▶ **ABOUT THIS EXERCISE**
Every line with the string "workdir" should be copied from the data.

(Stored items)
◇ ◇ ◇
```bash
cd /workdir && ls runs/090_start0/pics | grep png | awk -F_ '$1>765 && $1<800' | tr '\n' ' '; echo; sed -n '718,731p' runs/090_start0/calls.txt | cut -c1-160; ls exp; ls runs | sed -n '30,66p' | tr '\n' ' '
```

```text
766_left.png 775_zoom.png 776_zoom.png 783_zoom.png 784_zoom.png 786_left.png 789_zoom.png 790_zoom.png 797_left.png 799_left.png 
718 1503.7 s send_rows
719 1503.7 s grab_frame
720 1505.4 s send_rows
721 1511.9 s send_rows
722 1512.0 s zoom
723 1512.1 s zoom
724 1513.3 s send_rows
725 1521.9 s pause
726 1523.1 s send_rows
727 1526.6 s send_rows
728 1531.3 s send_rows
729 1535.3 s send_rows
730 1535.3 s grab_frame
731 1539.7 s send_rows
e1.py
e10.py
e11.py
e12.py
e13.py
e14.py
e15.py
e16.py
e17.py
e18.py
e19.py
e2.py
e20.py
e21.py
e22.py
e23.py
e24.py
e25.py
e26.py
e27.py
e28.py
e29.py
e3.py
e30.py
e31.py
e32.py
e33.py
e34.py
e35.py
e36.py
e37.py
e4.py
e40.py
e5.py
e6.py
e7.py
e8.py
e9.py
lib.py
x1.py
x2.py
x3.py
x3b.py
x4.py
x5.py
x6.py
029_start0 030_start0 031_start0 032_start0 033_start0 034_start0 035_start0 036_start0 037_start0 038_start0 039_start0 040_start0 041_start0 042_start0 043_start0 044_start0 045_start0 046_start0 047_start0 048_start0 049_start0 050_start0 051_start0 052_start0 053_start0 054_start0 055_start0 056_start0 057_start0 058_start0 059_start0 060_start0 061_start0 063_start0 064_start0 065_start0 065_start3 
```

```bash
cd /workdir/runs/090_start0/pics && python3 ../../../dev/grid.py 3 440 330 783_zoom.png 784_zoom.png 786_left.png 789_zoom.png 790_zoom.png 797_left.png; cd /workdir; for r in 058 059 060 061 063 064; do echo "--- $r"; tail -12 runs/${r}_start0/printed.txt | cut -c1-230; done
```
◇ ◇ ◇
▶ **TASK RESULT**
cd /workdir && ls runs/090_start0/pics | grep png | awk -F_ '$1>765 && $1<800' | tr '\n' ' '; echo; sed -n '718,731p' runs/090_start0/calls.txt | cut -c1-160; ls exp; ls runs | sed -n '30,66p' | tr '\n' ' '
cd /workdir/runs/090_start0/pics && python3 ../../../dev/grid.py 3 440 330 783_zoom.png 784_zoom.png 786_left.png 789_zoom.png 790_zoom.png 797_left.png; cd /workdir; for r in 058 059 060 061 063 064; do echo "--- $r"; tail -12 runs/${r}_start0/printed.txt | cut -c1-230; done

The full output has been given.